Huffman, who has been under fire for advancing controversial education policies, called the results "heartening" and noted that in recent years the ACT had stayed stagnant despite increases among Tennessee students on other major achievement tests.

Though its 19.8 composite score is still well below the national average of 21, Tennessee's class of 2014 saw a three-tenths of a point bump from last year, new results released Wednesday show. That's tied with Kentucky and Wyoming for the largest increase among the 12 states that require all students to take the college entry exam.

It also matches the largest improvement in any state in which more than half of its graduates took the exam.

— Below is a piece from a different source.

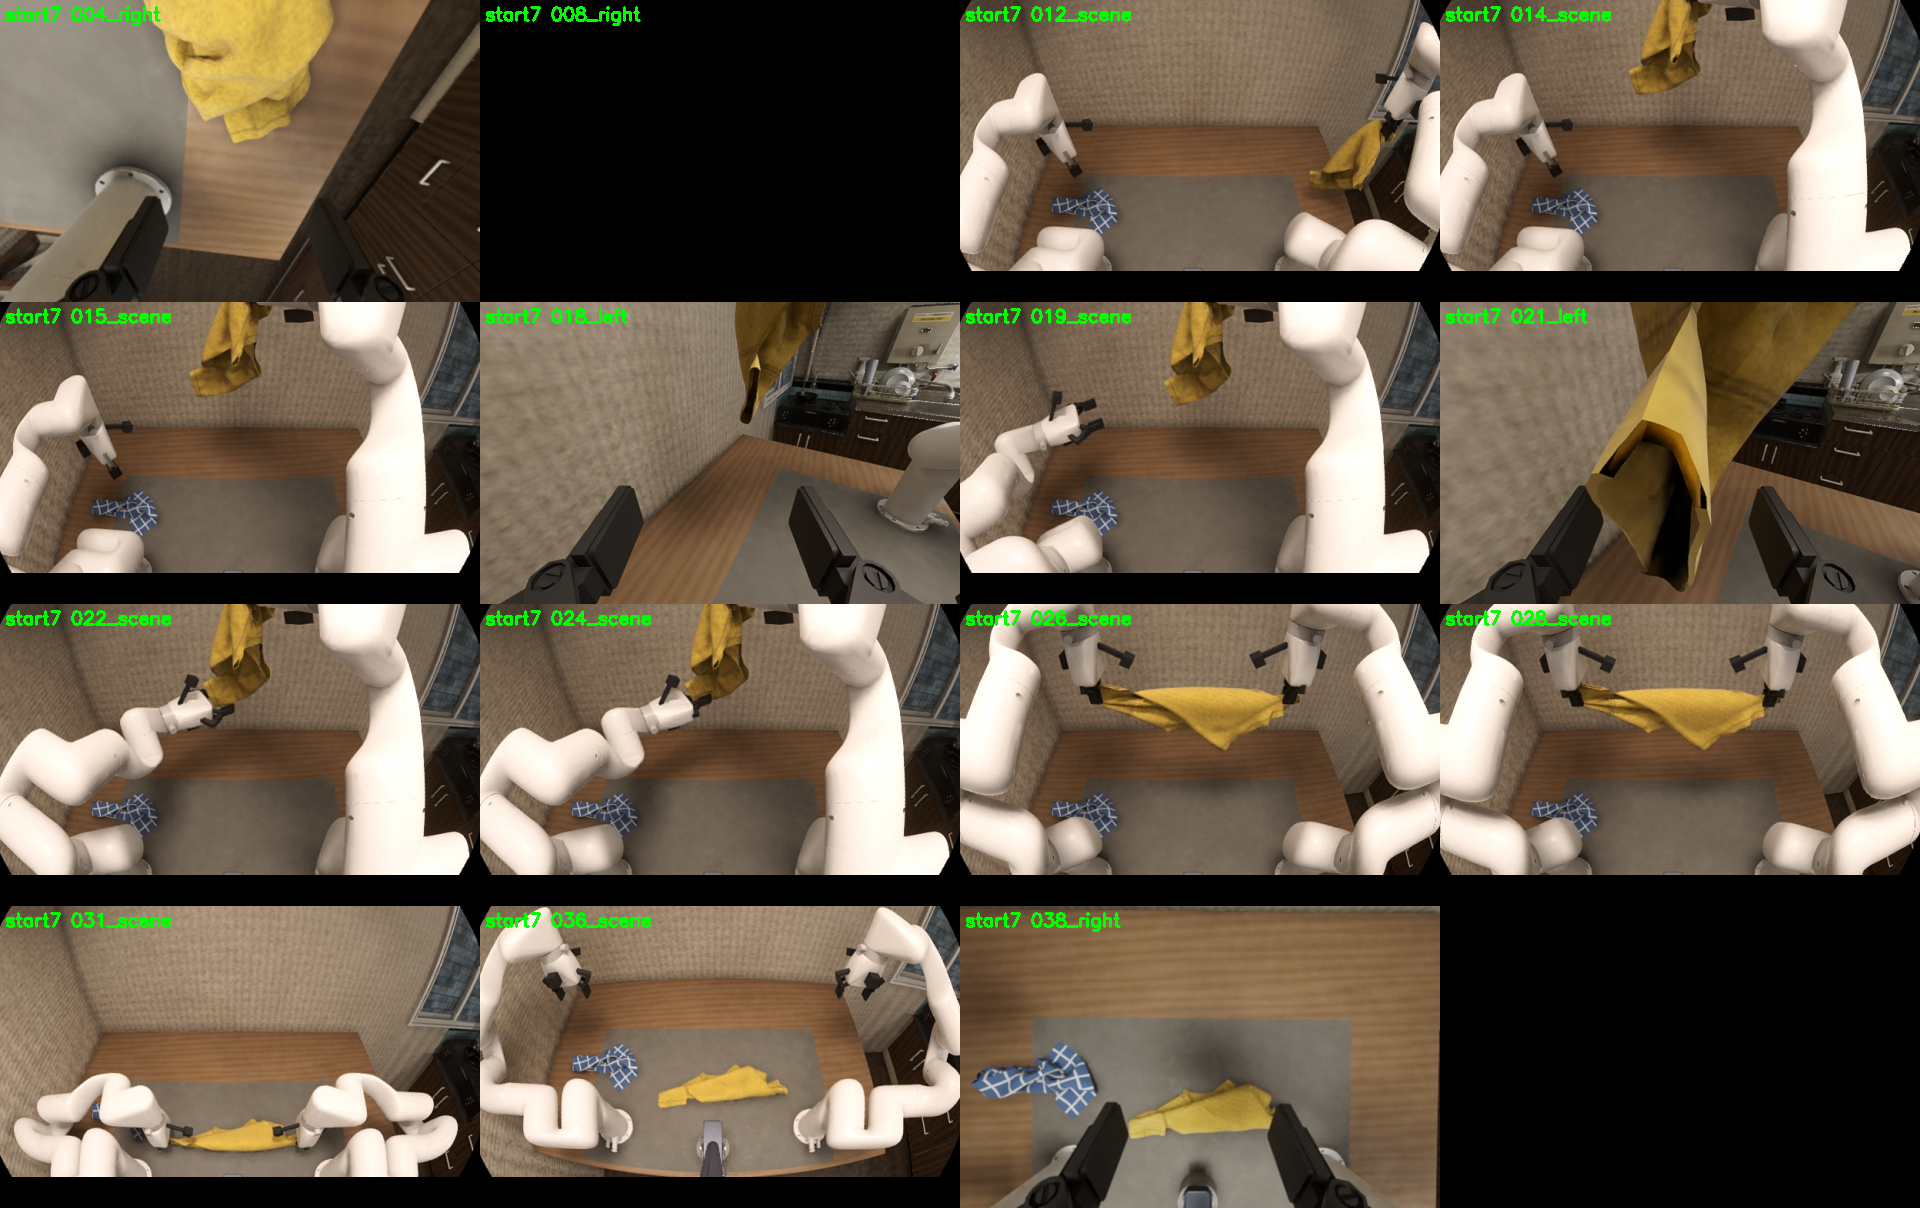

Tennessee's composite score is now at its highest level since a 2010 state law made the ACT mandatory for all high school juniors.

"That's a pretty big achievement," ACT spokesman Ed Colby said. "One-tenth of a point is about as much difference as we see from year to year — sometimes two-tenths of a point. A three-tenths of a point difference from one year to another is pretty unusual."

Of the dozen states with 100 percent ACT participation, Tennessee scored ahead of North Carolina, Mississippi and Louisiana and below eight others despite posting substantial gains.

Because participation levels vary so wildly — the state with the highest ACT score, Massachusetts with a 24.3, had only 20 percent of graduates tested — ACT officials frown at ranking all 50 states by score. Under that metric, Tennessee would be 43rd nationwide.

While Delaware, the District of Columbia, Idaho and New Hampshire made gains as large as or larger than Tennessee, no more than 45 percent of graduates in those places took the test.

Higher standards

This time last year, the news in Tennessee was gloomier when it came to the ACT, widely seen as the leading metric in college readiness in Tennessee. State education officials had witnessed a decline from a 19.7 composite score to 19.5.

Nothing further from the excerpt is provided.